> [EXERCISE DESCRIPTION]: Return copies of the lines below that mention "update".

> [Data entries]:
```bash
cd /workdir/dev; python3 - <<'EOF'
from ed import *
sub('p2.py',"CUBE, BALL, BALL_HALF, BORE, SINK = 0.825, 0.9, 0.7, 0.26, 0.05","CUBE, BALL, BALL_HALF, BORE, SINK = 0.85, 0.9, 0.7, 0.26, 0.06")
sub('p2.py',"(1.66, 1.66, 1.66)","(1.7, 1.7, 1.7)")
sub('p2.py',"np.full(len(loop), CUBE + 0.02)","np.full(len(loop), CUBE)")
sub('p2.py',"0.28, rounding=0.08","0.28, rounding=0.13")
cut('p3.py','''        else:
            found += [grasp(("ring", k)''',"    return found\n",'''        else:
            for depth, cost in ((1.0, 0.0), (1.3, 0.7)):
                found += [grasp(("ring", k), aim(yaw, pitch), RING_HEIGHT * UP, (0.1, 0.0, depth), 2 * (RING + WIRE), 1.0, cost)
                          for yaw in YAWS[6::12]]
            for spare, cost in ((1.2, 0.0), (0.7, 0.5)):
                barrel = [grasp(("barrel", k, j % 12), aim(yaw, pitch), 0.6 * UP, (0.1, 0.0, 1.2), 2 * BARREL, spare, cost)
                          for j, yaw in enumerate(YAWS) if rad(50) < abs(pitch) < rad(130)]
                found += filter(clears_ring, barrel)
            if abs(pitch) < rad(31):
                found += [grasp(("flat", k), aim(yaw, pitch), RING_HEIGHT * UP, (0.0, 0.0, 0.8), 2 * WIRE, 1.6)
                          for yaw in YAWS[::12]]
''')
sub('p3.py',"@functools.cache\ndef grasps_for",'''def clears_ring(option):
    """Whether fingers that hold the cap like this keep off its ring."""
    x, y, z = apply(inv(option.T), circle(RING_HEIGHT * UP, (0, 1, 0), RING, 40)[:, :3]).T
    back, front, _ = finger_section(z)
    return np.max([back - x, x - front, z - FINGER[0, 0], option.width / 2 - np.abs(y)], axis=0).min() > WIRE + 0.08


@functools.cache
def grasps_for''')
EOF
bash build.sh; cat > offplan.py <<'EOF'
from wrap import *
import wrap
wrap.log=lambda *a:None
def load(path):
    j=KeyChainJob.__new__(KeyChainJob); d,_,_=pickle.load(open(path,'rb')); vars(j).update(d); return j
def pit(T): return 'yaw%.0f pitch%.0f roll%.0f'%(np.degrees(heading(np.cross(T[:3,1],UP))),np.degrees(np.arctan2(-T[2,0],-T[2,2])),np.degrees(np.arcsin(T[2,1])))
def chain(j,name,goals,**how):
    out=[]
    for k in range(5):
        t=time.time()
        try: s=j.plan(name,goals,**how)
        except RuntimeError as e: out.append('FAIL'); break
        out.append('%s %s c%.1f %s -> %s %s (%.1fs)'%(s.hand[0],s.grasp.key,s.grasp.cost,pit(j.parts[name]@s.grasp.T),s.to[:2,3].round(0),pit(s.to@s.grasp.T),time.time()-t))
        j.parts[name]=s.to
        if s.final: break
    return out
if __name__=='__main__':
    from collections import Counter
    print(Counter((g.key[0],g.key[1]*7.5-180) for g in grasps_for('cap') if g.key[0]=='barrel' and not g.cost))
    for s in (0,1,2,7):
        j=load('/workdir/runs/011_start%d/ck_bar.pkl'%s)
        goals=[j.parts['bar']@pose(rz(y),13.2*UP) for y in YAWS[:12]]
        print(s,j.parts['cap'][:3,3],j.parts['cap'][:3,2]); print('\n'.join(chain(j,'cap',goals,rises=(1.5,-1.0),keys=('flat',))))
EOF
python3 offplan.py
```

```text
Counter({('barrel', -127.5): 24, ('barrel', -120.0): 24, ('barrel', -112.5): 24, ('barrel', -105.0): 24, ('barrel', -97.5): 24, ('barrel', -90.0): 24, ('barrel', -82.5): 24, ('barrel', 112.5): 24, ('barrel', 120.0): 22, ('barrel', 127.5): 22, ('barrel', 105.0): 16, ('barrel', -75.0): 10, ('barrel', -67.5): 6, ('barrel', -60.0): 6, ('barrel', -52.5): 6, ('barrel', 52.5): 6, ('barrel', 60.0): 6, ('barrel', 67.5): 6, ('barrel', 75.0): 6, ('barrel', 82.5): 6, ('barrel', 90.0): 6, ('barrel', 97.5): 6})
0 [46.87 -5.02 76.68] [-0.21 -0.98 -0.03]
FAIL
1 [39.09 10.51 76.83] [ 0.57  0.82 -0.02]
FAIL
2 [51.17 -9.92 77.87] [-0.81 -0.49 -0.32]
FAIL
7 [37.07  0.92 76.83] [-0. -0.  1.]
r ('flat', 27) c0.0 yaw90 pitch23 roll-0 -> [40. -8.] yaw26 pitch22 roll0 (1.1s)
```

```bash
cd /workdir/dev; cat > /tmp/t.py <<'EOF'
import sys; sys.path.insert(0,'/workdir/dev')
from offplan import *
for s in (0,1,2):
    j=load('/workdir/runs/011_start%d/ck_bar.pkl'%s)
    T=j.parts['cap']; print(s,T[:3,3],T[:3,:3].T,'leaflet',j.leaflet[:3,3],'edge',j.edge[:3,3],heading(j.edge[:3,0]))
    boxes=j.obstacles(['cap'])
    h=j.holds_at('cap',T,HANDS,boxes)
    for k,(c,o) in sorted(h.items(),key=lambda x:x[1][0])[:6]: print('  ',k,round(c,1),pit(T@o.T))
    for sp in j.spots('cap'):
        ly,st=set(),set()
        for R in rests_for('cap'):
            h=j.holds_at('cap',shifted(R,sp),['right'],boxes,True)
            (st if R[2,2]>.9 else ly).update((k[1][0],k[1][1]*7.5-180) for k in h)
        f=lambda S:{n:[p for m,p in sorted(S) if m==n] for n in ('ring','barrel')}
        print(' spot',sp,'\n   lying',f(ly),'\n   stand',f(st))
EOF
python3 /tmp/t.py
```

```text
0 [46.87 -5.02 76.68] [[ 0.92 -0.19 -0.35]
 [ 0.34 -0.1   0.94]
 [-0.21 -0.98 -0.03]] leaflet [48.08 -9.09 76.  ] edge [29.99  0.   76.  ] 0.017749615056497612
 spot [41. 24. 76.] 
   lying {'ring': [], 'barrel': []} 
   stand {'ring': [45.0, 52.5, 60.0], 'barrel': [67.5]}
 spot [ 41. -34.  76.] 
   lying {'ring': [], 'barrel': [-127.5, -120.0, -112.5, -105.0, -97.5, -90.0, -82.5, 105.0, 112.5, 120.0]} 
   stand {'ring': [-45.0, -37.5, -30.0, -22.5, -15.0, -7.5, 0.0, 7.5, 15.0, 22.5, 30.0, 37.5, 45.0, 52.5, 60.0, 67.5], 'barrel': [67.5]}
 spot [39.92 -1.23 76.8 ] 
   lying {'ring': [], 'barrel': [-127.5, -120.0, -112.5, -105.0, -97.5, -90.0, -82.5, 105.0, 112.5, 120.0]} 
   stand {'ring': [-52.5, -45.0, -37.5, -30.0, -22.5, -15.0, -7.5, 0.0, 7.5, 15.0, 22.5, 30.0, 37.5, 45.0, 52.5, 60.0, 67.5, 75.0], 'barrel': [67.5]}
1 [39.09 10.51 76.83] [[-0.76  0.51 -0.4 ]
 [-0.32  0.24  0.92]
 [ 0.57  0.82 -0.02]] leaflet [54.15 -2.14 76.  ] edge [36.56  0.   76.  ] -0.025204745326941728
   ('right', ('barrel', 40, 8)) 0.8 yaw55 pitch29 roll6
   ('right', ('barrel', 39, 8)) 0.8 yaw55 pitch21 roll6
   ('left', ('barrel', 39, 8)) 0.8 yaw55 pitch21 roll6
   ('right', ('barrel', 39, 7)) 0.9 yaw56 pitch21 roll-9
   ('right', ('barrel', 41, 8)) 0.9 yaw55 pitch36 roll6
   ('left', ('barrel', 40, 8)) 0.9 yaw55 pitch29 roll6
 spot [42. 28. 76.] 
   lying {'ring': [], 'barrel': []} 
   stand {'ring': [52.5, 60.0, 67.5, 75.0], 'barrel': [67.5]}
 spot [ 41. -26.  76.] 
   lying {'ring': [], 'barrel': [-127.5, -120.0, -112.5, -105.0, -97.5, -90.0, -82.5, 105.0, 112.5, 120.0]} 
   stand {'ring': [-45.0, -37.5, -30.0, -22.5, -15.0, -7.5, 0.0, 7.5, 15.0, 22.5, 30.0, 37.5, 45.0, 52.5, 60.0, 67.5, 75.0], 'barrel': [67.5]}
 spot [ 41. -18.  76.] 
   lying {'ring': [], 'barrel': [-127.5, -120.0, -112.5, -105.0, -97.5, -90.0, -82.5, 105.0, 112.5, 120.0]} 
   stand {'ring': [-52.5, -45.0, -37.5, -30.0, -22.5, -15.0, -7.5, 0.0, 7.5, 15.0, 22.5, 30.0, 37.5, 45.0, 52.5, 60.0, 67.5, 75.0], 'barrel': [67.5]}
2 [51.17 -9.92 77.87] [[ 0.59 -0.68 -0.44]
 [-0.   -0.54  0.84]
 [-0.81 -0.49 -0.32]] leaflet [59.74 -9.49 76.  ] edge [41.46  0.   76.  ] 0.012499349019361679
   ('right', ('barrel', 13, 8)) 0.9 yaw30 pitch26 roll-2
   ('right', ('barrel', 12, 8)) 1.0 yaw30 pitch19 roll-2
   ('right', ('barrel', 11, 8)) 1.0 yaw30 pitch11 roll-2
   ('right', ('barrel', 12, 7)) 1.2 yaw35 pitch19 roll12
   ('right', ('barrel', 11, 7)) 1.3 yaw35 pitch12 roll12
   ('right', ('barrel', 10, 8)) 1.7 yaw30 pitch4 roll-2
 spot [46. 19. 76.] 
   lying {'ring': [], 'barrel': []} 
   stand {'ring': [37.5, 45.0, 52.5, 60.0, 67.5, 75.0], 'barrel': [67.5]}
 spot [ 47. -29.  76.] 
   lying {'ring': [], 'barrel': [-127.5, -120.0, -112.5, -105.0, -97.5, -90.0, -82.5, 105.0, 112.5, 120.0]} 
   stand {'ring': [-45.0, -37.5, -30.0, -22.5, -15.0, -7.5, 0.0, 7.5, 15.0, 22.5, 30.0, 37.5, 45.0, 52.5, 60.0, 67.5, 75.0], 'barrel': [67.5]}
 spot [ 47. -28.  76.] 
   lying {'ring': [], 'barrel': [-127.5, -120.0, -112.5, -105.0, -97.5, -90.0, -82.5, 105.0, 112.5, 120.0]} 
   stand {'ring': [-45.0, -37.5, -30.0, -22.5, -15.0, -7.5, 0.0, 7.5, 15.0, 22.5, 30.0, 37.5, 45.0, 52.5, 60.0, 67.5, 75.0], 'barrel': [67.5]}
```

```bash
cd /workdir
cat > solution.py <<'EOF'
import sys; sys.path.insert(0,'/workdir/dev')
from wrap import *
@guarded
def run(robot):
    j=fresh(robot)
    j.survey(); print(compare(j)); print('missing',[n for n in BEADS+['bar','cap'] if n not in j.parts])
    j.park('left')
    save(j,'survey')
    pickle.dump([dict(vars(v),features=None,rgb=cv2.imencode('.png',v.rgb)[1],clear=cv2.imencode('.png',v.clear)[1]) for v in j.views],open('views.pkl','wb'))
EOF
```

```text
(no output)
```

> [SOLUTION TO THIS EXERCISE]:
    j=KeyChainJob.__new__(KeyChainJob); d,_,_=pickle.load(open(path,'rb')); vars(j).update(d); return j
            (st if R[2,2]>.9 else ly).update((k[1][0],k[1][1]*7.5-180) for k in h)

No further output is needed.